Cumont, Oriental Religions, pp.107–109
Dr. Cumont stops in the 8th century with the story of these commercial peoples. Actually, some of their most important functions came later, for the commercial cities of Venice, Genoa, Pisa, and Marseilles, and the banking centers of Italy and France, which in the Middle Ages dominated the whole character of European life, were the heirs to and the descendants of these early Syro-Phoenicians. Even the Crusades were brought about, it has been maintained by some historians, by the wish of these commercial cities to open up again traffic into the east.

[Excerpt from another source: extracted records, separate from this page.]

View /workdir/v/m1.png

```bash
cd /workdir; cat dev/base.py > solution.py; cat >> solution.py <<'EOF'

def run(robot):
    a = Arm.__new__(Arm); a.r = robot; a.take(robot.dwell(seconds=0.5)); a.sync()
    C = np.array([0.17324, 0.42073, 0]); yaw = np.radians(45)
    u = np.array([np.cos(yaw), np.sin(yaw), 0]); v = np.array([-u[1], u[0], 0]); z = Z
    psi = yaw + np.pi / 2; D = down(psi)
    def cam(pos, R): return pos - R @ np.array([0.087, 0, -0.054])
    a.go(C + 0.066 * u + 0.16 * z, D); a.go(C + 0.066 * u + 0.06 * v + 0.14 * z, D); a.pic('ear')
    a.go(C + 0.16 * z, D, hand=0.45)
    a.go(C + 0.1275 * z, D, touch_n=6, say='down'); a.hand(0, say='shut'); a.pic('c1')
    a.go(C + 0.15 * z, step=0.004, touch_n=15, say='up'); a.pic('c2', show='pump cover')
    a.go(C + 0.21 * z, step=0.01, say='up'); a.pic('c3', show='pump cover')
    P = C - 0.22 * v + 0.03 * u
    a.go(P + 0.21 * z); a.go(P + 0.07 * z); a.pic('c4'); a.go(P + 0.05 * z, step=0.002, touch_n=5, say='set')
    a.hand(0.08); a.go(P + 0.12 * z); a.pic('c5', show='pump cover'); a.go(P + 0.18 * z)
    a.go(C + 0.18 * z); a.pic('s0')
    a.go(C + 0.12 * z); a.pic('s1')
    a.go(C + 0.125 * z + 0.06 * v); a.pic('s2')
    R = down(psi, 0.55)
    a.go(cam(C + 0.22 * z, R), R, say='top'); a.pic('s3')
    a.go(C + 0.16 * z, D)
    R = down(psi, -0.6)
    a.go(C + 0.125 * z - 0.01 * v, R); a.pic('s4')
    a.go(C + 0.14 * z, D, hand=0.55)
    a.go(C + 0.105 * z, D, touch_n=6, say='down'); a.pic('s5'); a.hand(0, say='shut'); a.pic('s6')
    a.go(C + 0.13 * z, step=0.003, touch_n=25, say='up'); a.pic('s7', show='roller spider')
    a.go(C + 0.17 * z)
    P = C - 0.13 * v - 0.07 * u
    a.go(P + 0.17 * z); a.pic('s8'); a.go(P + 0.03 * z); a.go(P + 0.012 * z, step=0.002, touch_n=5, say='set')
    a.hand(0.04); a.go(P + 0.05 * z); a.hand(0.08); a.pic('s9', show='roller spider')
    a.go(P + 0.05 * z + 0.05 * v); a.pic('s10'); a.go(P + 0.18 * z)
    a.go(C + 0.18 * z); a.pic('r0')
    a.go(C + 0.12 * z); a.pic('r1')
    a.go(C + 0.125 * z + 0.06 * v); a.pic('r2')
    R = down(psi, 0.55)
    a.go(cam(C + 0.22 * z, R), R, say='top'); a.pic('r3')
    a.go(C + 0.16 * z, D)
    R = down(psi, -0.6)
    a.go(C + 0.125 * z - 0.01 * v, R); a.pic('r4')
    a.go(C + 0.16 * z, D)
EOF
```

Actually, the Crusades were motivated more by greed and lucre than by the religious spirit. By the end of crusading times, there was some Jewish influence being felt in these commercial cities along with the Syrians, but still the Syrians (or rather, their descendants) were very active. We have, however, gone too far ahead in the story about the peoples from Syria (by Syria I mean the whole area of Syria, as well as areas of Phoenicia, Asia Minor, Samaria and adjacent regions). These Chaldeans, Phoenicians, Samaritans, etc. radically changed the racial characteristics and religious ideas of the later Roman world.